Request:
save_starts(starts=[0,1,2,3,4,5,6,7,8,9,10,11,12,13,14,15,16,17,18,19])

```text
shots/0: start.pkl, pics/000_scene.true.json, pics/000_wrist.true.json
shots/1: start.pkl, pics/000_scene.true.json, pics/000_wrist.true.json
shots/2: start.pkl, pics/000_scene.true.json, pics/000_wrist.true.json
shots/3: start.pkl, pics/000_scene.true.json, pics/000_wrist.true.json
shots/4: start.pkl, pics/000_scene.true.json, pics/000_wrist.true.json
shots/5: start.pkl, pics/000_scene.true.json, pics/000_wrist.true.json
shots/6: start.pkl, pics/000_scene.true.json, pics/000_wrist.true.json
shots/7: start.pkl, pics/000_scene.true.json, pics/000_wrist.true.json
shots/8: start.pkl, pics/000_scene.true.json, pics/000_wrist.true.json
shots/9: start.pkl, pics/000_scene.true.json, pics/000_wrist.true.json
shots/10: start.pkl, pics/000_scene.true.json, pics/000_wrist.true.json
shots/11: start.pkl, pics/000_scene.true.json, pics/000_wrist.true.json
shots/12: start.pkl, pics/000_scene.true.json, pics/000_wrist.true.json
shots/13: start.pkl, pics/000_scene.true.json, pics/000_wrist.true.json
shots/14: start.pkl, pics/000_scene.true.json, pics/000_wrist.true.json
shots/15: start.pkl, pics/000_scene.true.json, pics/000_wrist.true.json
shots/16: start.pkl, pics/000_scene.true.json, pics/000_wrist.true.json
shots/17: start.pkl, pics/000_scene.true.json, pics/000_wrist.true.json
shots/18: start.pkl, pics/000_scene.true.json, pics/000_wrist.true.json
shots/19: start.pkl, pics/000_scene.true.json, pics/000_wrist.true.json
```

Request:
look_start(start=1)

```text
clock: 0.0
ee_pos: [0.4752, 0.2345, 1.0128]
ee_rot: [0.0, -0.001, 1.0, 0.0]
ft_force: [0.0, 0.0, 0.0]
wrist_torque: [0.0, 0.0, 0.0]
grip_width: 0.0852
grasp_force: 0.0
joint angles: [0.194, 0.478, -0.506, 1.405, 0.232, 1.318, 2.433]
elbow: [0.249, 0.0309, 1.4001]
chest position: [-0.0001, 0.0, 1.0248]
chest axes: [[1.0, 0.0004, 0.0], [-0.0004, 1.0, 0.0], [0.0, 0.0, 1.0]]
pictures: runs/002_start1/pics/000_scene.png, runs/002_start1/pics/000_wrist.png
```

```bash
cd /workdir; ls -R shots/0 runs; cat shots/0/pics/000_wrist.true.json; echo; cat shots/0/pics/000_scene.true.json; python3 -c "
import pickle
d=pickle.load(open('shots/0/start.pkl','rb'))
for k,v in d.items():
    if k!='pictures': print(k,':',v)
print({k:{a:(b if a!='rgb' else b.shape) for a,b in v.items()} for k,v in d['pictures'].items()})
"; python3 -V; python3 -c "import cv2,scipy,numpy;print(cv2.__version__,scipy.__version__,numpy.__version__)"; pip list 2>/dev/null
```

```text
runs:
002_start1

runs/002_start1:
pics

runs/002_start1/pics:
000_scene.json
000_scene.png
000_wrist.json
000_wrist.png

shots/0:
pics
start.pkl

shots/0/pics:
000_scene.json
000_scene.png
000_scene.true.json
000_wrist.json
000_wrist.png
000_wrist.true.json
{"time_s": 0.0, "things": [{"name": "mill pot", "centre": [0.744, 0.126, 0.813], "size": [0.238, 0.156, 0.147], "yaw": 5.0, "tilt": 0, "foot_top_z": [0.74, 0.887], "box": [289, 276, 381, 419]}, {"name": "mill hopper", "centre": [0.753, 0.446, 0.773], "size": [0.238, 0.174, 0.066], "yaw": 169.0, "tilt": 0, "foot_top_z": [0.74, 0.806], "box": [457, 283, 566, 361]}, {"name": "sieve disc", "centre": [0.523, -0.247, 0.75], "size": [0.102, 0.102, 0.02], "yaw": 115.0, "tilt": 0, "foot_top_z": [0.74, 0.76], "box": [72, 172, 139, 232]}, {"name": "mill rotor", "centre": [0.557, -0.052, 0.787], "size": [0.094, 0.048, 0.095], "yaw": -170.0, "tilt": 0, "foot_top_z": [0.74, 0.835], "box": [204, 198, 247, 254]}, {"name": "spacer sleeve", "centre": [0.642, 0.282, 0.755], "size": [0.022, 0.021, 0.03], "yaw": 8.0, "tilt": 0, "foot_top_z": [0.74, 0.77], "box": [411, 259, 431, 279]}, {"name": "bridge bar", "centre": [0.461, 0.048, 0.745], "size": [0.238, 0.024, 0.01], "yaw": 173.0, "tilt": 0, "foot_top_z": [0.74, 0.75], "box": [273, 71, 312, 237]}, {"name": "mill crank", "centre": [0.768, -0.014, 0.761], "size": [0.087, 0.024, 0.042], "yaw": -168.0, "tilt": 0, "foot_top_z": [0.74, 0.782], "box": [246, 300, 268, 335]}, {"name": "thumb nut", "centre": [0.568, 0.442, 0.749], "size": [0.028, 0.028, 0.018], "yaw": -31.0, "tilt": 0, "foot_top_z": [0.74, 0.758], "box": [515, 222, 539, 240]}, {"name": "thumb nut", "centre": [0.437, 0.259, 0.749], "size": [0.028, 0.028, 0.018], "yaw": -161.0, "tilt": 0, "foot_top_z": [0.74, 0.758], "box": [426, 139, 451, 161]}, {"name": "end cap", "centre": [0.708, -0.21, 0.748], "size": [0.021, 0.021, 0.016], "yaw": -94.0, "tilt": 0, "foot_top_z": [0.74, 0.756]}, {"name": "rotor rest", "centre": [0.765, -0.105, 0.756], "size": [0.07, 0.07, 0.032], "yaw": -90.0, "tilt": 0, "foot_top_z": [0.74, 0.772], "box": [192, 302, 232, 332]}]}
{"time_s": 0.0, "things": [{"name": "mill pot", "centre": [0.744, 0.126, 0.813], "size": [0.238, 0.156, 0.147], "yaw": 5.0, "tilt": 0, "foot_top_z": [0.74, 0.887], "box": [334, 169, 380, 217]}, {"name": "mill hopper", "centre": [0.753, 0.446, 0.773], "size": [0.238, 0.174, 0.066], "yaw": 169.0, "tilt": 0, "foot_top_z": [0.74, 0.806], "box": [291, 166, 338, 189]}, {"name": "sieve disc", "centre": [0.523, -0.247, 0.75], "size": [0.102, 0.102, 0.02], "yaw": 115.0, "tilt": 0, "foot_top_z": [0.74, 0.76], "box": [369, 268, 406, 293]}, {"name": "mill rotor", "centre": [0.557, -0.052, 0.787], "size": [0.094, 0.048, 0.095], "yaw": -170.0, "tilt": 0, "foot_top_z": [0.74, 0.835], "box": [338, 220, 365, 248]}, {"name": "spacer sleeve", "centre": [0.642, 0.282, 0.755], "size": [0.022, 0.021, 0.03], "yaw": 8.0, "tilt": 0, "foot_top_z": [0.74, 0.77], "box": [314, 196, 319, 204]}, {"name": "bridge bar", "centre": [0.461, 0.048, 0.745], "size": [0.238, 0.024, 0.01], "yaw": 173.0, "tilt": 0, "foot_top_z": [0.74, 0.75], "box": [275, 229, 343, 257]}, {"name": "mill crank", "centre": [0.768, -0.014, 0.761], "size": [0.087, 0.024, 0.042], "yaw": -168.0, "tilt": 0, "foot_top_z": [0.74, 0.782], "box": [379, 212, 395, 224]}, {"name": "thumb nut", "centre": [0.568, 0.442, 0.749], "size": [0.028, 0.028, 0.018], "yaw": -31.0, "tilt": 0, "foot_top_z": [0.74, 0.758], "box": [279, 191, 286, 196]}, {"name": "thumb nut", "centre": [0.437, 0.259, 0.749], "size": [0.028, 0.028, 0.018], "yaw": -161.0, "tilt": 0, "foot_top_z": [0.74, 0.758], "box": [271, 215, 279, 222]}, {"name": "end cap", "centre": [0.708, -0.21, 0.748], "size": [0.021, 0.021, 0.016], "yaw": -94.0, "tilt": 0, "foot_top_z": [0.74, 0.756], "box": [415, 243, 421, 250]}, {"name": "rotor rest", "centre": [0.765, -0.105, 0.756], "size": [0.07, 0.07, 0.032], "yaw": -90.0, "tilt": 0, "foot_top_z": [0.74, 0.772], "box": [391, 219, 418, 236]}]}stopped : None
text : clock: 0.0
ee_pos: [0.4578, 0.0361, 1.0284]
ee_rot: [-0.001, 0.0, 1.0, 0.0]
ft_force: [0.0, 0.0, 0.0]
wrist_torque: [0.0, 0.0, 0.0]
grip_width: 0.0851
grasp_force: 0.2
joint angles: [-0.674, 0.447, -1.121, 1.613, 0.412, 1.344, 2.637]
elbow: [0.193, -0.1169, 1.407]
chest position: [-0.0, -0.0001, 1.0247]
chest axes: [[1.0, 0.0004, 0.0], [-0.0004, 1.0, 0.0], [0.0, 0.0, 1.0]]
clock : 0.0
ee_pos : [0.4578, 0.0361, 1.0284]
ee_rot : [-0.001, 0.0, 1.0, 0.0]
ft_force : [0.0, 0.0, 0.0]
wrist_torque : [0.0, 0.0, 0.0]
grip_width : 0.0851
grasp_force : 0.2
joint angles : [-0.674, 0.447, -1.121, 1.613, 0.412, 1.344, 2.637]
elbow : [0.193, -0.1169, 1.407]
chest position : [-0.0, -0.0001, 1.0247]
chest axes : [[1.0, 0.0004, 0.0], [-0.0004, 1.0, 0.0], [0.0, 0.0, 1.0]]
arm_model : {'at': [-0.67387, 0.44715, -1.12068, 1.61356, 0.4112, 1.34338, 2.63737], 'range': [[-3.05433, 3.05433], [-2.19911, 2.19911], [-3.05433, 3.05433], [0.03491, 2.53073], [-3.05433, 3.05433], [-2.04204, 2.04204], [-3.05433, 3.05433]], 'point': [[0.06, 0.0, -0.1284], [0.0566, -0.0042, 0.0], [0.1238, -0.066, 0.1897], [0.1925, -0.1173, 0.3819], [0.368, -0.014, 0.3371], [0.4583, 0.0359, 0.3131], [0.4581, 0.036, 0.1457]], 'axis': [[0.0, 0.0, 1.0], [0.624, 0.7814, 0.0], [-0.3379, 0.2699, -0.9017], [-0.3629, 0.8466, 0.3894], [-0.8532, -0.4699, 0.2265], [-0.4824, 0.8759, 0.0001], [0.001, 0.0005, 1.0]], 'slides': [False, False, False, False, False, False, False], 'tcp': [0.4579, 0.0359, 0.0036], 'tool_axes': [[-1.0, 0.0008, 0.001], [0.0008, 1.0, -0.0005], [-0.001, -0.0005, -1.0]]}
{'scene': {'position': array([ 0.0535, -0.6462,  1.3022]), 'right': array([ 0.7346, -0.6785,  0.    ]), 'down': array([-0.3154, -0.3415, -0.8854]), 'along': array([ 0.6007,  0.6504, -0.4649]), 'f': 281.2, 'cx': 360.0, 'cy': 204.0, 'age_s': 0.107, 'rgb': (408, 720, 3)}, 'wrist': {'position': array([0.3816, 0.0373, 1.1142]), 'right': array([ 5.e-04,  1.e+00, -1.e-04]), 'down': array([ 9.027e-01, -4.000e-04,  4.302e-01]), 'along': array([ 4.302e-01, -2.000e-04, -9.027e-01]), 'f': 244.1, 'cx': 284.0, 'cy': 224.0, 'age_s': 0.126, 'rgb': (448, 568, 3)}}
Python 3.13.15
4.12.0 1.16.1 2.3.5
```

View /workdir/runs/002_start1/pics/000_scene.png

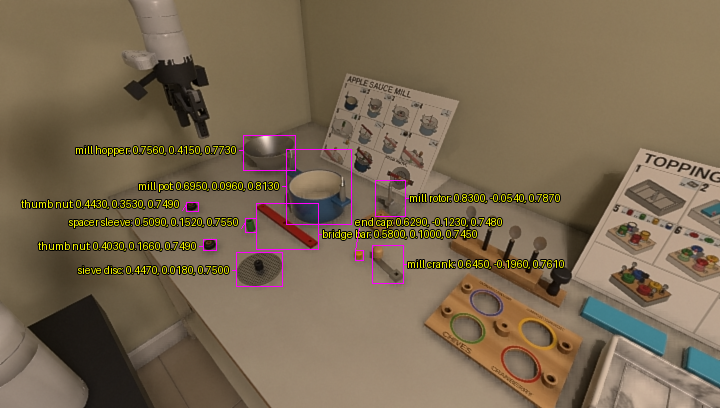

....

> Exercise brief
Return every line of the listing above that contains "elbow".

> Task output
elbow: [0.249, 0.0309, 1.4001]
elbow: [0.193, -0.1169, 1.407]
elbow : [0.193, -0.1169, 1.407]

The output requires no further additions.